A afirmação, peremptória, causou a última grande briga dos caravaneiros. Ahmed tentou em vão segurá-los, mas na manhã seguinte, além de dois corpos nus numa viela, o amplo céu de Alá viu seis homens, em direções diferentes, enfrentarem os caminhos traiçoeiros do Tarim e do Taklamakan, para nunca mais se ouvir falar deles.
Em Karamay, tendo gastado suas últimas moedas, Ahmed ben-Ali al-Assad tornou-se um vagabundo, um esmoler. Sem a caridade do pobre povo, tornou-se um salteador. Sem a complacência dos governantes, evoluiu para um condenado. E graças a um lance de sorte, foi vendido como escravo a um comerciante de olhos estreitos que falava em língua persa.

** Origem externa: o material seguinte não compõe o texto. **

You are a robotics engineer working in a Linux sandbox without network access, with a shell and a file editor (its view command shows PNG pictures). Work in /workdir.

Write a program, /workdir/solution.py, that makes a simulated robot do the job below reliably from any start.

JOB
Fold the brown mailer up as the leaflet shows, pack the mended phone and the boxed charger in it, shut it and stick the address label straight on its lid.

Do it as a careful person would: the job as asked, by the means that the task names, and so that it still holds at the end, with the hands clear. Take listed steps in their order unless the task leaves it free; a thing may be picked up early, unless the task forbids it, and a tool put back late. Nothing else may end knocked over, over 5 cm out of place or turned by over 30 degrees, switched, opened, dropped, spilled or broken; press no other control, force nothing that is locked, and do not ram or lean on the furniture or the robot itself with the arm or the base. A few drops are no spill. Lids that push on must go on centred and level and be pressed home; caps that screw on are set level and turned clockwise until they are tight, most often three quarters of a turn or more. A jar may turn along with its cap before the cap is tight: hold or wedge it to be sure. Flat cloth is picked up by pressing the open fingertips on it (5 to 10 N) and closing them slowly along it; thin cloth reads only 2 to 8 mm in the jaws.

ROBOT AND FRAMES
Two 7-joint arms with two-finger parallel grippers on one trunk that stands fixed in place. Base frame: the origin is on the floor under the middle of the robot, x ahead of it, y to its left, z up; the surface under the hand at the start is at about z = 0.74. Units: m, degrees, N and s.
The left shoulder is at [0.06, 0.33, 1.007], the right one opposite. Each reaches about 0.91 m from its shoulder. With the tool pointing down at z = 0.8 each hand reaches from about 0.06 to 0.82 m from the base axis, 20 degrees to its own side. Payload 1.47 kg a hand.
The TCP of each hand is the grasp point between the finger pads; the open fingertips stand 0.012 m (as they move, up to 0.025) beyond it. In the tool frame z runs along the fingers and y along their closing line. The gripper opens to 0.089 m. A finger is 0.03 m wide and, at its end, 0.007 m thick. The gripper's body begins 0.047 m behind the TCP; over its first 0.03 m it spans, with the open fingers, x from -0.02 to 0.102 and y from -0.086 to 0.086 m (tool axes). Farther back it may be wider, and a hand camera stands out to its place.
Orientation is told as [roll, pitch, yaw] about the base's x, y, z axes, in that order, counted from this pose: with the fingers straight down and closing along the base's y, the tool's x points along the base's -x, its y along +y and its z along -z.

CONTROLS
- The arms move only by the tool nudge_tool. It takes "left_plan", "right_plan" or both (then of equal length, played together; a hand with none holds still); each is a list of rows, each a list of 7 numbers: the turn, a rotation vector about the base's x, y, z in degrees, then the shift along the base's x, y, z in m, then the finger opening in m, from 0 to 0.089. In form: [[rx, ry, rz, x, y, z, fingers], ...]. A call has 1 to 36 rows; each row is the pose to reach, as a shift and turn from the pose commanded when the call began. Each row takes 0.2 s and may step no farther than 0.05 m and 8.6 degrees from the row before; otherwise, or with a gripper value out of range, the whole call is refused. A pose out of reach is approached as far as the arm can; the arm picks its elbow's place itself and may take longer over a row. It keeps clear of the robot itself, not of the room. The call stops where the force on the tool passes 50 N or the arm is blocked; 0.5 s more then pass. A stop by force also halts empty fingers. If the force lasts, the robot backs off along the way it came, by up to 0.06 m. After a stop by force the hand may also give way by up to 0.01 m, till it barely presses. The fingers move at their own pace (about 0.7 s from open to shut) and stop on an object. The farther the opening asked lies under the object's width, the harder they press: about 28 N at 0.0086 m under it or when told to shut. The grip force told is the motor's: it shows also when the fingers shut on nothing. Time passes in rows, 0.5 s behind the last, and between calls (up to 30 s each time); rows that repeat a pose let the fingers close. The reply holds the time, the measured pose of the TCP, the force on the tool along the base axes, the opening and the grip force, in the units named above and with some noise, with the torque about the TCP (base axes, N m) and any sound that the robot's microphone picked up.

Somente depois de deixar para trás as montanhas do Pamir foi que Ahmed ousou contar ao desconhecido quem realmente era. Seu proprietário, com um sorriso amável no rosto, respondeu-lhe:
— Eu já ouvi falar de Ahmed ben-Ali al-Assad, de Basra. Mas tu, tu não podes ser ele. Faz já nove anos que ele deixou sua terra, seus amigos e sua família, em busca de Samarcanda, onde queria comprar tecidos e ganhar glórias. Desde então tudo que se soube dele foi que andou com mercenários, piratas, ladrões e escroques de toda espécie, aterrorizando as estradas.
— Sabes que isto não é verdade, amo. As pessoas costumam culpar os estrangeiros por todo o mal que acontece em sua terra. Eu mesmo juro que nunca matei nem roubei ninguém.
Era uma mentira, obviamente, pois mesmo não sendo culpado de aterrorizar as estradas do Oriente, Ahmed matara e roubara. Não apenas aos habitantes da Transoxiana, da Bactriana e de Fergana, mas também aos próprios companheiros de sua malfadada viagem, guiada por estúpidos que nada sabiam.
— Na verdade — disse o homem que falava em persa — é bem apropriado que Ahmed ben-Ali al-Assad esteja morto, pois se fores tal homem e eu o anunciar em Basra, não escaparás de ser vergastado cruelmente por seus credores, pelos pais de suas esposas. Há circunstâncias na vida, estranho, em que melhor é ser escravo e estar vivo do que seres quem és, ou dizes ser, e pagar com a vida as dívidas desgraçadas que não pagaste com honra.
Há palavras que amargam na boca quando dizemos, outras que saem sem deixar gosto algum, outras que trazem a doçura venenosa do escárnio. Nem sempre o seu som, quando chegadas ao ouvido, traduz a mesma intenção que a língua emprestou-lhes. Estas, ditas pelo homem que falava persa, pareceram extremamente cruéis a Ahmed ben-Ali al-Assad que as ouviu naquela língua docemente fluida. Em outras épocas ele não teria se importado, pois não tivera nunca honra alguma. Os nove anos de vagar pelo mundo lhe haviam mudado, porém, e a perspectiva de que era impossível retornar ao antigo lar, pelos exatos motivos explicados, abateu demais o seu semblante.
Quando saiu para um canto do acampamento, para ouvir o rosnar dos tigres na noite, como gênios do mal conspirando nos desertos, ele já não era o mesmo. Mal sabia ele que há vezes na vida em que palavras duras são usadas como açoite porque o carrasco, por amor ou outro tipo de afeição, prefere vergastar a alma e absolver o corpo.
Quando amanheceu e o triste espetáculo se revelou, com os raios do sol iluminando através do pórtico do velho templo idólatra a sombra pendente ali, desesperou-se o homem que falava persa, a ponto de chorar diante da cena:
— Meu pai, por que fizeste tal loucura?